Anatomie: In 3D durch das Gehirn reisen

Ein neuer Hirnatlas ist 50 Mal genauer als sein Vorgänger. Er soll helfen, das Nervensystem im Computer komplett nachzubauen.

Ein neuer dreidimensionaler Gehirn-Atlas zeigt die menschliche Schaltzentrale 50-mal genauer als alle Vorgänger. Neurowissenschaftler vom Forschungszentrum Jülich, der Universität Düsseldorf und der McGill-Universität in Montreal haben dafür das Hirn einer 65-jährigen Toten in über 7400 haarfeine Scheiben geschnitten. Wie sie im Fachblatt „Science“ schreiben, haben sie die Gewebeschnitte in Jülich gescannt und anschließend dreidimensional an Großrechnern rekonstruiert. Das Modell erlaubt nun die bislang tiefsten Einblicke ins Gehirn – mit einer Auflösung von 20 mal 20 mal 20 Mikrometern. „Manche Nervenzellen sind zwar noch etwas unscharf, aber wir sehen, wie dicht sie liegen und wie sie verteilt sind. Bis in den letzten Winkel“, sagte Projektleiterin Katrin Amunts, die in Jülich und Düsseldorf arbeitet. Auf den älteren Gehirn-Atlanten habe man bisher Kontinente, Länder und Städte erkannt: „Jetzt können wir in die einzelnen Straßen gucken.“

Das Hirnmodell sei vor allem ein Arbeitsinstrument. „Es ist ein Gerüst“, sagte der Neurologe Alan Evans von der McGill-Universität. Später könne das Modell mithilfe spezieller Softwaretools um molekulare Daten, genetische Informationen oder um Verbindungen zwischen den Hirnarealen ergänzt werden. Das werde auch die Arbeit am europäischen Flaggschiffprojekt „Human Brain Project“ erleichtern, an dem auch Jülicher Neurowissenschaftler und Informatiker beteiligt sind. Innerhalb der nächsten zehn Jahre wollen Experten aus mehr als 80 wissenschaftlichen Einrichtungen in 23 Ländern das menschliche Gehirn von der molekularen Ebene bis hin zum Zusammenwirken ganzer Hirnregionen auf einem Supercomputer simulieren.

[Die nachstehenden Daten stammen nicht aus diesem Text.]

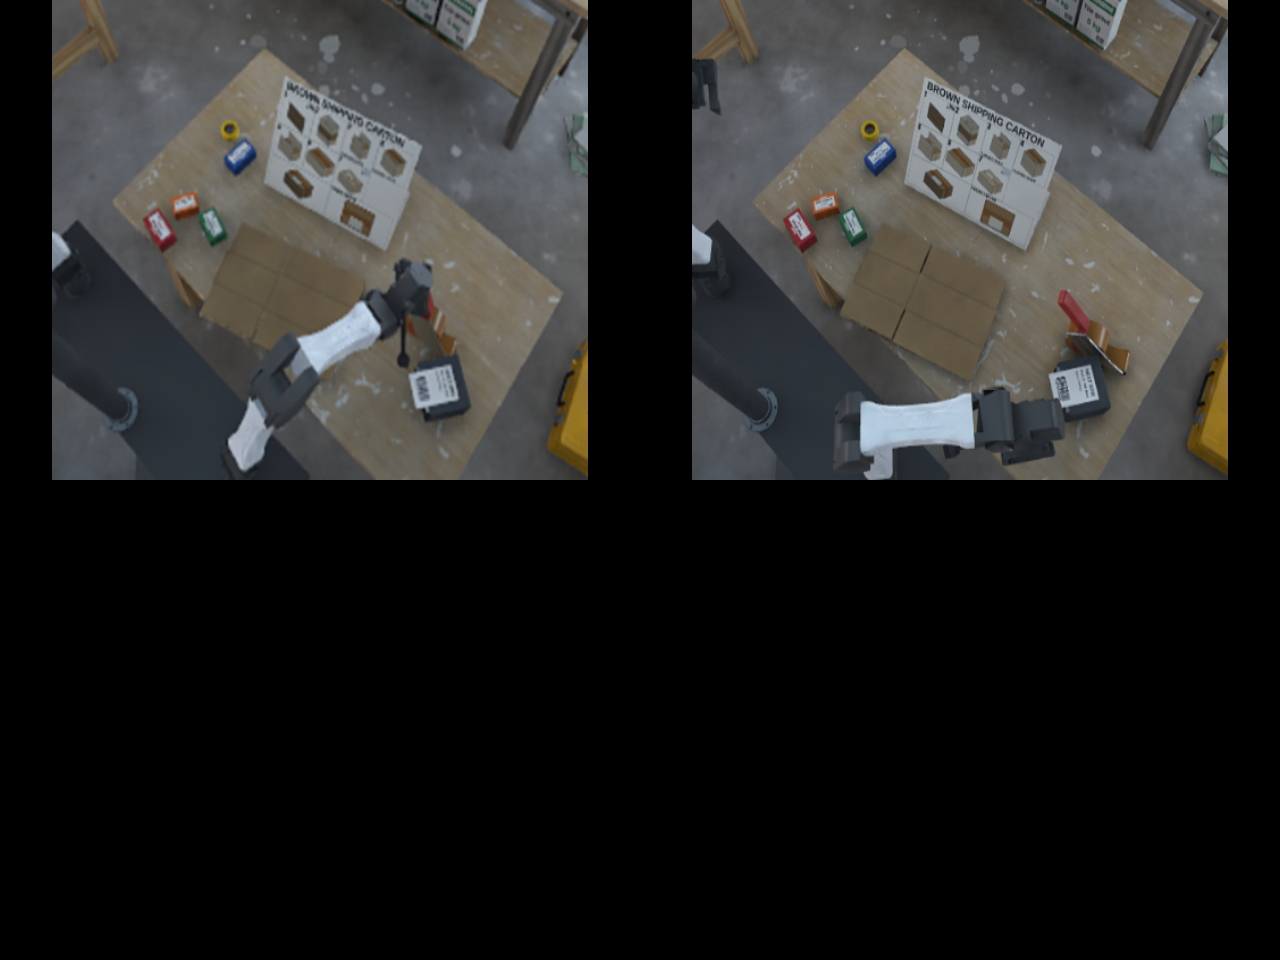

Unabhängig davon lieferte der Hirnatlas bereits jetzt neue Erkenntnisse. Die Forscher entdeckten, dass die Nervenzellen je nach Funktion speziell arrangiert sind. „Die Verteilung hängt damit zusammen, ob ein Areal Bewegung steuert, Töne oder Lichtsignale verarbeitet“, sagte Amunts. Die Darstellung der Zellarchitektur soll helfen, zum Beispiel Kognition, Sprache oder Emotionen bei Gesunden und Kranken besser zu verstehen.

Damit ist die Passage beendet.